Physician’s Certification Statement (PCS)

Instructions – Physician’s Certification Statement (PCS)

When is the PCS required?

The PCS is required for all Medicare non-emergency transfers. Its purpose is to certify the medical necessity of non-emergency ambulance transportation. The presence of the signed physician certification statement does not, by itself, demonstrate that the transport was medically necessary and does not absolve the ambulance provider from meeting all other coverage documentation criteria. Ambulance copany employees are not allowed to fill out this form. PCS must be completed before transport can be provided. 

It is important to note that the presence (or absence) of a physician’s order (PCS Form) for a transport by ambulance does not necessarily prove (or disprove) whether the transport was medically necessary.

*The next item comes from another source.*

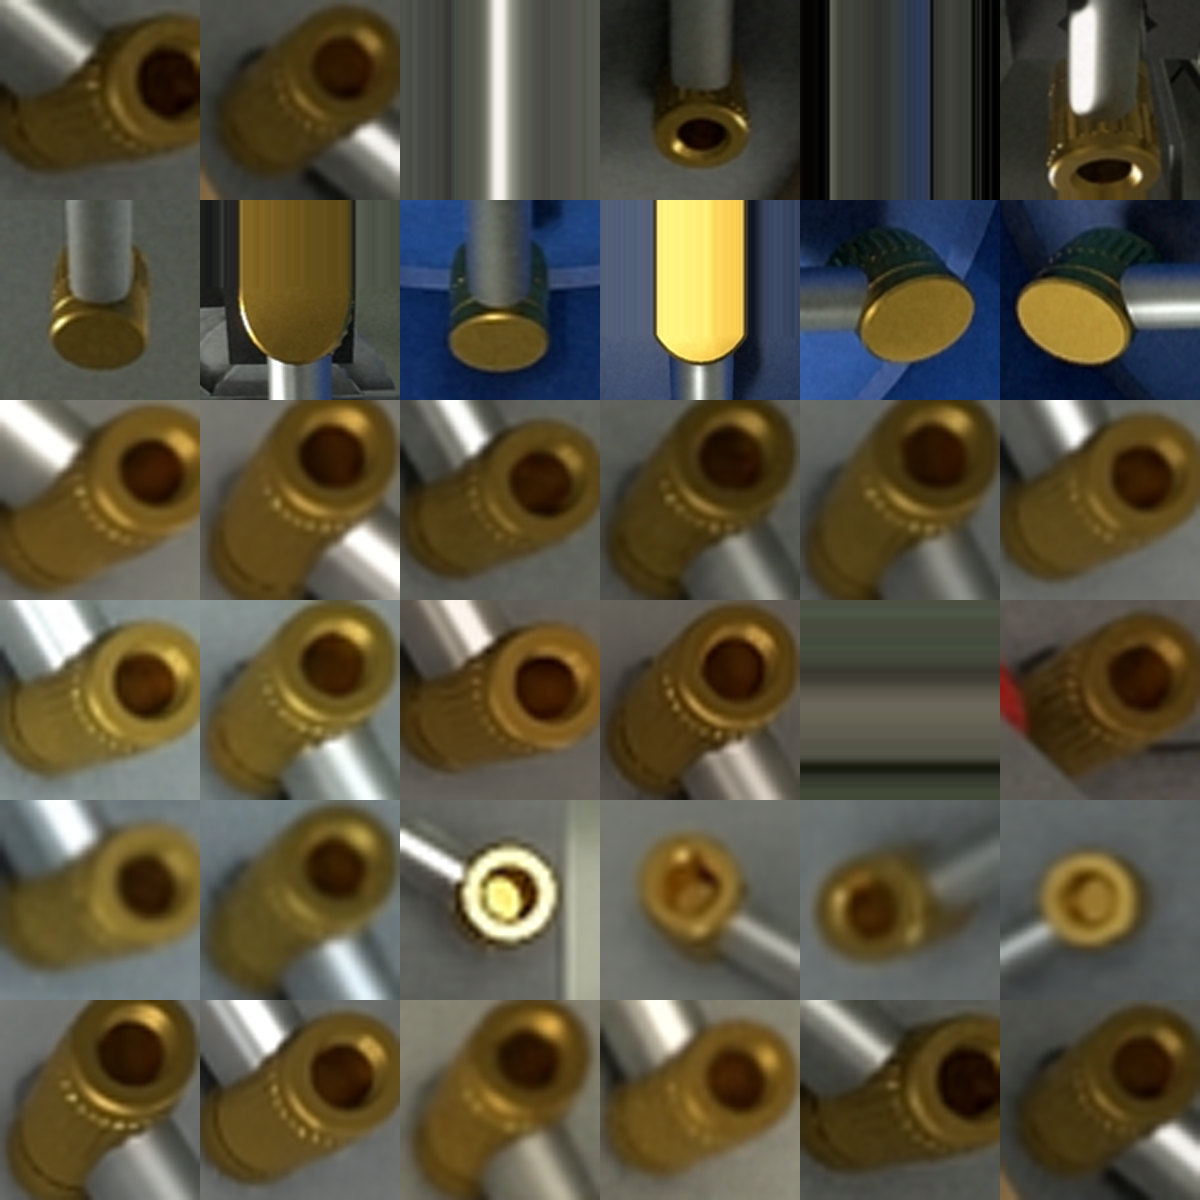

Authorized Signature Required

All PCS forms for all patients require a physician’s signature. The only acceptable alternatives to a physician’s signature are signatures of a Physician’s Assistant, Registered Nurse Practitioner, Registered Nurse, and Certified Nursing Specialist a Discharge Planner or a resident at a teaching hospital. 

Definitions:

  • Medical Necessity: Medicare covers ambulance services if they are furnished to a beneficiary, whose medical conditions such that other means of transportation would be contraindicated, Lack of alternate transportation does not create a medical necessity for ambulance services. In addition, for non-emergency ambulance transportation, the definition of bed confined (see below) must be met to ensure that ambulance transportation is medically necessary. 
  • Bed Confined: All three must be met before a patient is bed confined; however, bed confinement is not the sole determinate of medical necessity.
  • The beneficiary is unable to get up from bed without assistance; and
  • The beneficiary is unable to ambulate; and
  • The beneficiary is unable to sit in a chair, or a wheelchair

CMS recognizes that it is standard and accepted medical practice in both hospitals and nursing homes to take steps to ensure that beneficiaries are up and out of bed as often as their condition permits. Such beneficiaries are not bed-confined.

It is incumbent upon health care professionals responsible for the care of individual beneficiaries to determine what is safe for those beneficiaries. If it is determined that it is unsafe for a particular beneficiary to be unmonitored during transport, then the documentation submitted for that particular transport should support the need for ambulance transportation. The carrier in processing the claim will consider that documentation.